Molina left television a decade ago, but it wasn’t until the last few years that her unconventional blend of acoustic singer-songwriter material with digital sampling and effects found an audience. The key figure turns out to be a Japanese importer of South American music. “Someone told me there was a distributor in Japan who was interested in my music, so I sent him my second album, Segundo. He asked me to send him 25 copies, and then 100, and then 500, and then 1,000, and then I started to sell a lot, and then the people at Domino heard about me.”
It turns out that American singer Will Oldham had bought the record while in Japan and showed it to Lawrence Bell of influential independent UK label Domino (Arctic Monkeys, etc.), who signed Molina. “And that’s how the record made the tour from Argentina to Japan to England,” Molina sums up. “After starting to work here, the Argentinean audience began to catch on.”
The next day at her packed Liquidroom concert, some of the qualities that first found her a Japanese audience are on display. Performing solo with a guitar and a battery of keyboards, effects and samplers, her girlish yet independent demeanor seems just right for a fashion/lifestyle spread in a Japanese women’s magazine. At the same time, Molina’s cool, uninflected voice and ability to draw unearthly qualities from it through digital processing is sure to strike the right note with Japan’s music otaku.
Trained in both classical and jazz guitar, Molina delivered a straight acoustic affair with her first album. She was initially appalled by the idea of working with synthesizers. “I remember playing with bands that had keyboard players, and it was always horrible. But one day I met a guy, and he said, ‘I have a few songs you might like,’ so
I invited him home.
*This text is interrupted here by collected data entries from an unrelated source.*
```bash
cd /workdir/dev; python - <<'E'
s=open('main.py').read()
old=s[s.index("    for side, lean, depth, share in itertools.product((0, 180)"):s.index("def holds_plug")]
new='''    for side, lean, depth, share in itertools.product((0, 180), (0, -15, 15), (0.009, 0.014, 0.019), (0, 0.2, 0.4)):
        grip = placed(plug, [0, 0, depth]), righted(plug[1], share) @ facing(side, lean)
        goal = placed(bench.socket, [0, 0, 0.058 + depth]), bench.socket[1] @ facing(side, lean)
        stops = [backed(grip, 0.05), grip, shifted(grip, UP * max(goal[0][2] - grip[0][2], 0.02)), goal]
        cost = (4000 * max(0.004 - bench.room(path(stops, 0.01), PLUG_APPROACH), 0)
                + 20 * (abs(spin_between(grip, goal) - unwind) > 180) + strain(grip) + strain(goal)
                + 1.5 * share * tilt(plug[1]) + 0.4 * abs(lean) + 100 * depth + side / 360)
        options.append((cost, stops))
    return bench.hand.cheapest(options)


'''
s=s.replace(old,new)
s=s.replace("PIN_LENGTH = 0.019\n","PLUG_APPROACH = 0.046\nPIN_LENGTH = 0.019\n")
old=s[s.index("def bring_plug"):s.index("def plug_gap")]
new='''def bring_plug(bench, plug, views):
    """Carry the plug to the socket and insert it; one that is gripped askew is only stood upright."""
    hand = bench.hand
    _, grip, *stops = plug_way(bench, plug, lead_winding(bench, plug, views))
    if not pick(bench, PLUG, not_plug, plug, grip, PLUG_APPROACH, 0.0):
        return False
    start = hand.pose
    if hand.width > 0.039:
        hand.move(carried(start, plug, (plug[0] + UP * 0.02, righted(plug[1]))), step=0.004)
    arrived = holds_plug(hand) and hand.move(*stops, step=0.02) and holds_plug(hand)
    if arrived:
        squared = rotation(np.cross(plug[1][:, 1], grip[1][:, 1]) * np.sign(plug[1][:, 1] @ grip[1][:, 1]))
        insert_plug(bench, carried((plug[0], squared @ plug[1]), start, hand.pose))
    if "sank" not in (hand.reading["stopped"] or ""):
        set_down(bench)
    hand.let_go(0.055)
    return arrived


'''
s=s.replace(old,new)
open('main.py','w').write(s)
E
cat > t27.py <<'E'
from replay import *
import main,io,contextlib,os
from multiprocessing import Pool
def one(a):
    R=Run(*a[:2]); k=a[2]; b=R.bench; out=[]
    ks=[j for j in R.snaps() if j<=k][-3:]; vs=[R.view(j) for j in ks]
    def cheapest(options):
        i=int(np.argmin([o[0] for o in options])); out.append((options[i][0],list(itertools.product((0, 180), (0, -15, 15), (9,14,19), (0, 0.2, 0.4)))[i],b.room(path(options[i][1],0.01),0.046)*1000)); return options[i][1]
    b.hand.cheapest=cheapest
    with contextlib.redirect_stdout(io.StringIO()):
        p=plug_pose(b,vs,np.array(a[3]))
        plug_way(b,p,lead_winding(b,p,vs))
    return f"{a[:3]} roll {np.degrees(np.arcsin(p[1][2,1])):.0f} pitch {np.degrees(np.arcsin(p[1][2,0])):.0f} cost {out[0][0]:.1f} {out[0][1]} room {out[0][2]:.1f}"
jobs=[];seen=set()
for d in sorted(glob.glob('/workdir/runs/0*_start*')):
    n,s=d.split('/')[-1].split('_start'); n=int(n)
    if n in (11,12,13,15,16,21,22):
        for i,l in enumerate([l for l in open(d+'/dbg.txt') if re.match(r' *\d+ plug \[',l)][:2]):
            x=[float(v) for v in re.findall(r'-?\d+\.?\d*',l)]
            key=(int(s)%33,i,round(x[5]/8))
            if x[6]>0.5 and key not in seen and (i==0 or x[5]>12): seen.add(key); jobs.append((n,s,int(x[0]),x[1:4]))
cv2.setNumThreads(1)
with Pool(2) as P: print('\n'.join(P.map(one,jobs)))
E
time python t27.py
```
When he got there I saw him coming with a keyboard, and I thought it was going to be horrible, but he started to play and it was very beautiful. He told me that he had programmed the sounds, and so he woke me to keyboards. I bought one and learned to program my own sounds.” Even now, she resists applying the term “electronics” to her music. “I don’t like the word, because
I used to not like synthesizers.”
On her new and fourth album Son, dreamy vocals give way to passages of challenging digital dissonance that sometimes sound like
a catfight. It’s an approach that evolved over the past few years. “Three years ago I began applying new ideas to the old songs, to keep it interesting to myself. Then I realized that all these new ideas were going to get lost, so I started to record in-between tours. I just poured out everything I had, and when I sat down in October thinking I was going to have to write a whole record from scratch, I found that I had
a lot of work already done.”
Molina likens her music to trying out a new, challenging kind of food. “It’s like eating natto for the first time. There are a lot of apparently disharmonious notes, but those are the notes that I precisely like the most. My previous record was chosen by a school for children with disabilities, and apparently the songs had a healing effect even though they were discordant.”
The biggest validation for Molina as a musician has been translating her fame in Japan back home to Argentina. “I had a big show at a public theater. I was very worried because I was certain
I would not fill the room, but it was sold out. One of my friends heard
a fan say, ‘What happened? Where are all these people coming from?’”
Son is available on Domino Records, distributed in Japan by Hostess Entertainment.